⚠ Disclaimer: This report is generated using AI tools and is for informational purposes only. It does not constitute investment advice. Please consult a registered financial advisor before making any investment decisions.
AUROPHARMA - Fundamental Analysis: Financial Health & Valuation
Back to ListFundamental Rating: 3.1
| Stock Code | AUROPHARMA | Market Cap | 73,548 Cr. | Current Price | 1,268 ₹ | High / Low | 1,320 ₹ |
| Stock P/E | 34.3 | Book Value | 369 ₹ | Dividend Yield | 0.32 % | ROCE | 10.8 % |
| ROE | 8.65 % | Face Value | 1.00 ₹ | DMA 50 | 1,211 ₹ | DMA 200 | 1,176 ₹ |
| Chg in FII Hold | -0.26 % | Chg in DII Hold | 0.06 % | PAT Qtr | 595 Cr. | PAT Prev Qtr | 581 Cr. |
| RSI | 58.3 | MACD | 29.4 | Volume | 17,33,270 | Avg Vol 1Wk | 15,46,588 |
| Low price | 994 ₹ | High price | 1,320 ₹ | PEG Ratio | 8.04 | Debt to equity | 0.21 |
| 52w Index | 84.0 % | Qtr Profit Var | 26.0 % | EPS | 36.7 ₹ | Industry PE | 27.6 |
📊 Financial Overview
- Revenue & Profitability: PAT improved slightly (595 Cr. vs 581 Cr.), showing stable growth (+26% variance).

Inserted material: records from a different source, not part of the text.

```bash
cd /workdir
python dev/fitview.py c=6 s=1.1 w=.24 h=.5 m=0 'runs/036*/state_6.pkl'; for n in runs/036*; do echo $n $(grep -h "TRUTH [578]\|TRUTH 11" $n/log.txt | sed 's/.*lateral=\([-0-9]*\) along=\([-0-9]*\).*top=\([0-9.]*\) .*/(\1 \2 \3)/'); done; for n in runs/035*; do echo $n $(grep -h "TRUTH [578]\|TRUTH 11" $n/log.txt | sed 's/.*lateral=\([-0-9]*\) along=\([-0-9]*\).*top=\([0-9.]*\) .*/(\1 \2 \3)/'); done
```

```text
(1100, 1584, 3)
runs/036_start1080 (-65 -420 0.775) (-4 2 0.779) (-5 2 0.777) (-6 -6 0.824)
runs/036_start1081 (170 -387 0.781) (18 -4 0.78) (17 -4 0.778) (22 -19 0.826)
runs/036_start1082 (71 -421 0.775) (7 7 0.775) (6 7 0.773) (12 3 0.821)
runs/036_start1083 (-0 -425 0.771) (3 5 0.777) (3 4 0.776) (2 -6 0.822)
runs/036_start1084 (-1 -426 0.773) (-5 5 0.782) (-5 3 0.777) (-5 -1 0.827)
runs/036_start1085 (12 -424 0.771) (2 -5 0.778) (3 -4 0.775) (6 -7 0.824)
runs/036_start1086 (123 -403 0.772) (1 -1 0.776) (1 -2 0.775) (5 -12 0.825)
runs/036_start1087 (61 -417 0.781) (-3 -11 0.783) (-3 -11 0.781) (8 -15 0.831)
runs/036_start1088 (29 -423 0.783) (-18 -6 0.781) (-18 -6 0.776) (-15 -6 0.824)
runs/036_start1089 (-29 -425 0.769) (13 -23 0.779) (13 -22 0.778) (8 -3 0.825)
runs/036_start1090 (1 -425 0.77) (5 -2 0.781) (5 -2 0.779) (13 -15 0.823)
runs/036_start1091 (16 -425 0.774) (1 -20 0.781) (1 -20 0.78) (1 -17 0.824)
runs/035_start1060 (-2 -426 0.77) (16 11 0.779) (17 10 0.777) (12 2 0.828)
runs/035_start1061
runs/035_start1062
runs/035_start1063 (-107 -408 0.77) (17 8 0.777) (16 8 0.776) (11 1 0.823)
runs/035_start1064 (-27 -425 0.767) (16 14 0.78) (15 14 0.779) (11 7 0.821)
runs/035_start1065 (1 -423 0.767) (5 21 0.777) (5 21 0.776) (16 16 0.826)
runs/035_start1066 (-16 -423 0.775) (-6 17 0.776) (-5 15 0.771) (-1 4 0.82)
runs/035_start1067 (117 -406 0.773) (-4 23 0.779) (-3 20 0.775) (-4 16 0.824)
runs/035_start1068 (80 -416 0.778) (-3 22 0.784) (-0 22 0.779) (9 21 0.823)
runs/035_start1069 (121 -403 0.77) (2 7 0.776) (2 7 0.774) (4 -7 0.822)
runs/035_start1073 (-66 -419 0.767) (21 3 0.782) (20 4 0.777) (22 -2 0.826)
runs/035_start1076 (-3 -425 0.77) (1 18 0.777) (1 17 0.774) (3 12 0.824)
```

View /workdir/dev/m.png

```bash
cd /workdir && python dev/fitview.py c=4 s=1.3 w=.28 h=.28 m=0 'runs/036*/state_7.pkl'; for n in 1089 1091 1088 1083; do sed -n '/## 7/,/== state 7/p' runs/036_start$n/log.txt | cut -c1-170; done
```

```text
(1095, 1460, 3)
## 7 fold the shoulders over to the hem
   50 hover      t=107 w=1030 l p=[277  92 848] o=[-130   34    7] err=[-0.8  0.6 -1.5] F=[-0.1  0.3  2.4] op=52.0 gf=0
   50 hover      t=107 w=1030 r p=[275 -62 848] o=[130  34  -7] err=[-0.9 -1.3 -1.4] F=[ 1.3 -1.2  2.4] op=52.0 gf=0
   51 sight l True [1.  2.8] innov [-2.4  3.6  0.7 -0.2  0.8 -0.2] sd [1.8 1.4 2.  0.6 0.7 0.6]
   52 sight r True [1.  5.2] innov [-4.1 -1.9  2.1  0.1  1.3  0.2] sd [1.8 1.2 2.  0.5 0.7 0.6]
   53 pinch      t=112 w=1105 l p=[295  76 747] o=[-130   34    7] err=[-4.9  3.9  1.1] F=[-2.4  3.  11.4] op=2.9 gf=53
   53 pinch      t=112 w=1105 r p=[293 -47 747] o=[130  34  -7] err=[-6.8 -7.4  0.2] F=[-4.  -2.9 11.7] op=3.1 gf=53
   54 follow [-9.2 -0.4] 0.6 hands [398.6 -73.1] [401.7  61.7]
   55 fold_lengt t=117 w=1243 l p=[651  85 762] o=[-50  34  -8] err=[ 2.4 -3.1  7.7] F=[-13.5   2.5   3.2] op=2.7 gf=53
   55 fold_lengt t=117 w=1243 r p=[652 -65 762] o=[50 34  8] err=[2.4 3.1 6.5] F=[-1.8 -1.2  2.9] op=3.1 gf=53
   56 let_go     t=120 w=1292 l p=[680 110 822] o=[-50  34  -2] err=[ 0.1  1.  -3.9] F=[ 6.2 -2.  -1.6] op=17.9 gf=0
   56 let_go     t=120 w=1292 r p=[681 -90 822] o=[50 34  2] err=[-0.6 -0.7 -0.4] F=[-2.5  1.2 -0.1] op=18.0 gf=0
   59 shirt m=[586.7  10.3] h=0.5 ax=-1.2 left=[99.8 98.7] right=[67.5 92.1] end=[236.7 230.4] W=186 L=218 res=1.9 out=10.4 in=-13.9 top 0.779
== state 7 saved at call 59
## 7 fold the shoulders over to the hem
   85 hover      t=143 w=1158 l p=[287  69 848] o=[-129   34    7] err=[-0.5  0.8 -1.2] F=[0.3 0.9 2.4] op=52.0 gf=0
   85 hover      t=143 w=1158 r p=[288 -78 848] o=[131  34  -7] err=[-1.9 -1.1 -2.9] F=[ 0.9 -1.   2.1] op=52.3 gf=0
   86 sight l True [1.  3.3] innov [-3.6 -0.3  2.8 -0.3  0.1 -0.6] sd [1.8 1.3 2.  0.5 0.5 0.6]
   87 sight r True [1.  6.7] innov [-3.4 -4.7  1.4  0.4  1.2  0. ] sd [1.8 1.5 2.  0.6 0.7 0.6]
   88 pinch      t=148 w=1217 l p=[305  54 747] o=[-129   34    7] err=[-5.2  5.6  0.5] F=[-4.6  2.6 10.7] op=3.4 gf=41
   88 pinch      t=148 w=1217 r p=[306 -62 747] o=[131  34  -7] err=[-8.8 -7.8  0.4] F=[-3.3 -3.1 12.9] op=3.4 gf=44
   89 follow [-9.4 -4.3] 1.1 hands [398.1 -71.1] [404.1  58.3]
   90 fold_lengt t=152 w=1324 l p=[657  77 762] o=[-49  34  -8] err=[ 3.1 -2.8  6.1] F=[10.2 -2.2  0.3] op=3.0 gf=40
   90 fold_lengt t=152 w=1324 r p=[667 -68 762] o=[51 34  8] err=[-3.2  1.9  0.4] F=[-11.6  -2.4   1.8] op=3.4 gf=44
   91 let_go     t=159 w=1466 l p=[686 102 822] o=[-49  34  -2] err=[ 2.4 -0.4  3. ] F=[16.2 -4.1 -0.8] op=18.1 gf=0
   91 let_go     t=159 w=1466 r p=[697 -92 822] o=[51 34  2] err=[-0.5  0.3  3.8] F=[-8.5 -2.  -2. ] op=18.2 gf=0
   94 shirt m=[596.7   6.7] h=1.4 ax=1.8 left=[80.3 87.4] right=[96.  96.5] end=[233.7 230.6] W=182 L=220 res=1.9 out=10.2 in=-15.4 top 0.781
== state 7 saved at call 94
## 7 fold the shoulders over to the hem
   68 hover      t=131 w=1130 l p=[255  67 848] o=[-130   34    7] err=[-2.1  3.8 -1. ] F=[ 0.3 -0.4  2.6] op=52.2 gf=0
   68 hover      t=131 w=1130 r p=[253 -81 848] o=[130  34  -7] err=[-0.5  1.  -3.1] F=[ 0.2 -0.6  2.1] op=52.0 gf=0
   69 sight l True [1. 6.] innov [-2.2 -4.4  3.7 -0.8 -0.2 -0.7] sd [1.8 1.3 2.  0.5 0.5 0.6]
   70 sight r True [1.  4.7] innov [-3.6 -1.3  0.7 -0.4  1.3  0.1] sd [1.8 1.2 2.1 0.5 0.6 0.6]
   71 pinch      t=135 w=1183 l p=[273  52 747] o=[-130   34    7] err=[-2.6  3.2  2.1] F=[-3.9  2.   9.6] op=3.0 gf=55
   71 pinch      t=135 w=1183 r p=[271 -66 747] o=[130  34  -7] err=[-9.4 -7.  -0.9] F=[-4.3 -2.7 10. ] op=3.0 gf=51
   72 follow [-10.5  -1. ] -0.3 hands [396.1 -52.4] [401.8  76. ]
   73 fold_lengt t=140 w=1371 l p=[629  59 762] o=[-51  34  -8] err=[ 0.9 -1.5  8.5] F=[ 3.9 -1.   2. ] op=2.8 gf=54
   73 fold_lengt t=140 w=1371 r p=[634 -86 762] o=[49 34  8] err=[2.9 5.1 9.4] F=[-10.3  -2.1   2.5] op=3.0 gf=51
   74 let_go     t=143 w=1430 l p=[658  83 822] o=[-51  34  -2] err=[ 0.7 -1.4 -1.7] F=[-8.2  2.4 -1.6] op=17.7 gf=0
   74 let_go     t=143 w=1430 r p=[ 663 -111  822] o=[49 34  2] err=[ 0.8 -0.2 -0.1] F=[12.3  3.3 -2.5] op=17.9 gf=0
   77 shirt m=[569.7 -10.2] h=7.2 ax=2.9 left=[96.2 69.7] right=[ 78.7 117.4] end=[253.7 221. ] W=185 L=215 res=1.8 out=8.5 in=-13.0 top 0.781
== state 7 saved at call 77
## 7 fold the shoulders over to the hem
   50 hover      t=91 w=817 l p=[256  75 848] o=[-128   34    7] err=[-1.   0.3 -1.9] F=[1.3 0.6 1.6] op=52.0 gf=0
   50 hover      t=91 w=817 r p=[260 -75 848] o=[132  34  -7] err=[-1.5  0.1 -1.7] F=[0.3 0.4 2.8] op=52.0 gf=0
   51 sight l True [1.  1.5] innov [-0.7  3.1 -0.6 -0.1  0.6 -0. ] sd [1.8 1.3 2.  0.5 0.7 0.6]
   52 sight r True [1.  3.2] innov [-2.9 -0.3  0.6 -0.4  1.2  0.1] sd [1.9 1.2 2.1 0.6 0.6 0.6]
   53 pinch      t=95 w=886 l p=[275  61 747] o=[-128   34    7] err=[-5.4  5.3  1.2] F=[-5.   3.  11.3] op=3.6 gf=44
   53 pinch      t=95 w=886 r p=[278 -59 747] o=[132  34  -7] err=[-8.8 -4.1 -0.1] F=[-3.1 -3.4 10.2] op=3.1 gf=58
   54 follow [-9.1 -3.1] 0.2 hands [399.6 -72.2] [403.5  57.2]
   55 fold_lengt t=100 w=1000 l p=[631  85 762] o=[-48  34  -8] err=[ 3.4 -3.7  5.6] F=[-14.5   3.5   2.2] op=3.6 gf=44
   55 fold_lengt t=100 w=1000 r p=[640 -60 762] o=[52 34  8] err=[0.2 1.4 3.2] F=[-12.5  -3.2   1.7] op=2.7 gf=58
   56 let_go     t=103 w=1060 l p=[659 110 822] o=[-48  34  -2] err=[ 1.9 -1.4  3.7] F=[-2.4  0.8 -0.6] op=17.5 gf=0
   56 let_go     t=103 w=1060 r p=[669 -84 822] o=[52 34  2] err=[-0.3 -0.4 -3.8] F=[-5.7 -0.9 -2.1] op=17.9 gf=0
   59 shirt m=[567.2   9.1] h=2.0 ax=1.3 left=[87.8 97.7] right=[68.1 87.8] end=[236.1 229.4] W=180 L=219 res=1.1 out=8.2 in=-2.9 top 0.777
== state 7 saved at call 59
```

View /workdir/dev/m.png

- Margins & Returns: ROCE (10.8%) and ROE (8.65%) are modest, reflecting average efficiency.
- Debt: Debt-to-equity ratio at 0.21, manageable leverage.
- Cash Flow: EPS at 36.7 ₹, consistent but not high relative to valuation.
💹 Valuation Metrics
- P/E Ratio: 34.3 vs Industry PE of 27.6 → Slightly overvalued.
- P/B Ratio: Current Price ₹1,268 vs Book Value ₹369 → Stretched valuation.
- PEG Ratio: 8.04 → Indicates weak valuation relative to growth.
- Intrinsic Value: Current price above fair value zone, limited upside.
🏢 Business Model & Competitive Advantage
- Strong presence in pharmaceuticals with diversified product portfolio.
- Global exposure provides scale advantage.
- However, profitability ratios are modest compared to industry leaders.
📈 Entry Zone Recommendation
- Technicals: RSI at 58.3 (neutral), MACD positive, price above 50DMA & 200DMA.
- Suggested entry zone: ₹1,050–₹1,150 if valuation cools down.
- Long-term holding viable if earnings growth sustains and margins improve.
✅ Positive
- Stable quarterly profit growth (+26%).
- DII holding increased (+0.06%).
- Strong industry positioning in pharmaceuticals.
⚠️ Limitation
- ROCE and ROE relatively modest.
- PEG ratio (8.04) indicates poor valuation relative to growth.
- Dividend yield low (0.32%).
📉 Company Negative News
- FII holding reduced (-0.26%).
- Valuation multiples stretched compared to industry peers.
📈 Company Positive News
- Quarterly profits improved slightly.
- DII support strengthened with higher stake.
🏭 Industry
- Industry PE at 27.6, lower than company’s 34.3.
- Pharma sector stable with long-term growth potential.
🔎 Conclusion
- Aurobindo Pharma shows stable profitability and strong industry presence but trades at stretched valuations.
- Returns are modest, limiting near-term upside.
- Best strategy: Wait for correction towards ₹1,050–₹1,150 before entry.
- Long-term holding viable if earnings growth sustains and valuation normalizes.